Je récite, très vite et très négligemment, en maître qui ne veut pas qu’on violente sa modestie :

— La dame aux hortensias, le Comte de Montebello, À l’ombre des Vieilles Filles en pleurs, Le Nœud de couleuvres, Un certain fou-rire et Aimez-vous Brahbam, un bouquin sur les courses d’auto.

— J’ai dû lire certains de ces ouvrages, fait-elle.

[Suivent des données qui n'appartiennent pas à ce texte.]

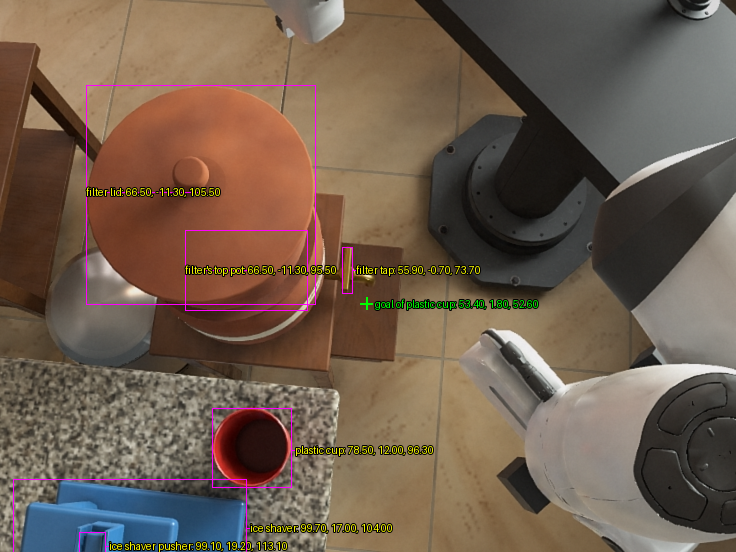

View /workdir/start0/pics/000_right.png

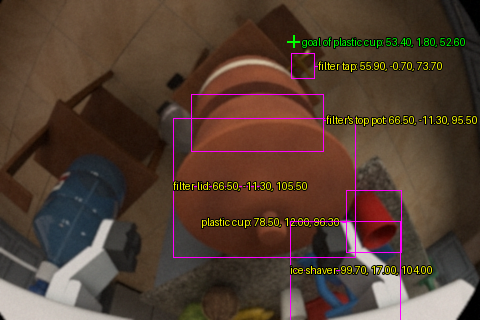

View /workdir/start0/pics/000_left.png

— C’est possible, je suis traduit en quarante-deux langues, y compris l’Indoustan mimé et le monégasque.

Elle rit.

— Vous êtes très français.

— Pourquoi ?

— Vous aimez rire.

— Beaucoup, pas vous ?

— Je n’ose pas.

— À cause ?

— Vous savez bien que les Anglaises ont de grandes dents.

— Montrez les vôtres…

Elle obéit.

— Vous avez des dents admirables, dis-je avec sincérité, en pensant à celles de Bérurier.

Et j’ajoute :

— J’aimerais m’en faire un collier.

Tout en devisant, nous avons atteint Stingines Castle. La demeure est terriblement vaste et importante. Elle comporte deux tours pointues et un perron gigantesque.

Un majordome (celui que j’ai déjà aperçu à la jumelle) paraît sur le perron. On dirait qu’il joue un rôle de maître d’hôtel anglais dans une tournée de sous-préfecture et qu’il charge un peu trop.

— Mademoiselle n’a pas eu d’accident ? s’inquiète-t-il sans me regarder.

— Deux pneus crevés, James, dit Cynthia avec insouciance. Prévenez ma tante que je suis de retour avec un ami français…

Considérant cette phrase comme une présentation, le chef-larbin m’honore d’un signe de tête qui fait gémir ses vertèbres cervicales.

— C’est James Mayburn, notre majordome, annonce Cynthia en m’entraînant au salon.

Je ne sais pas si vous connaissez la salle Wagram, en tout cas laissez-moi vous assurer qu’à côté du grand salon de Mac Herrel elle a l’air d’une pissotière.

Quatorze fenêtres éclairent la pièce et une cheminée, à l’intérieur de laquelle on pourrait construire un pavillon de huit pièces avec garage, la chauffe pendant la mauvaise saison. C’est le dépôt des pères Noël que cet âtre…

La bergère m’en désigne une autre, capitonnée celle-là.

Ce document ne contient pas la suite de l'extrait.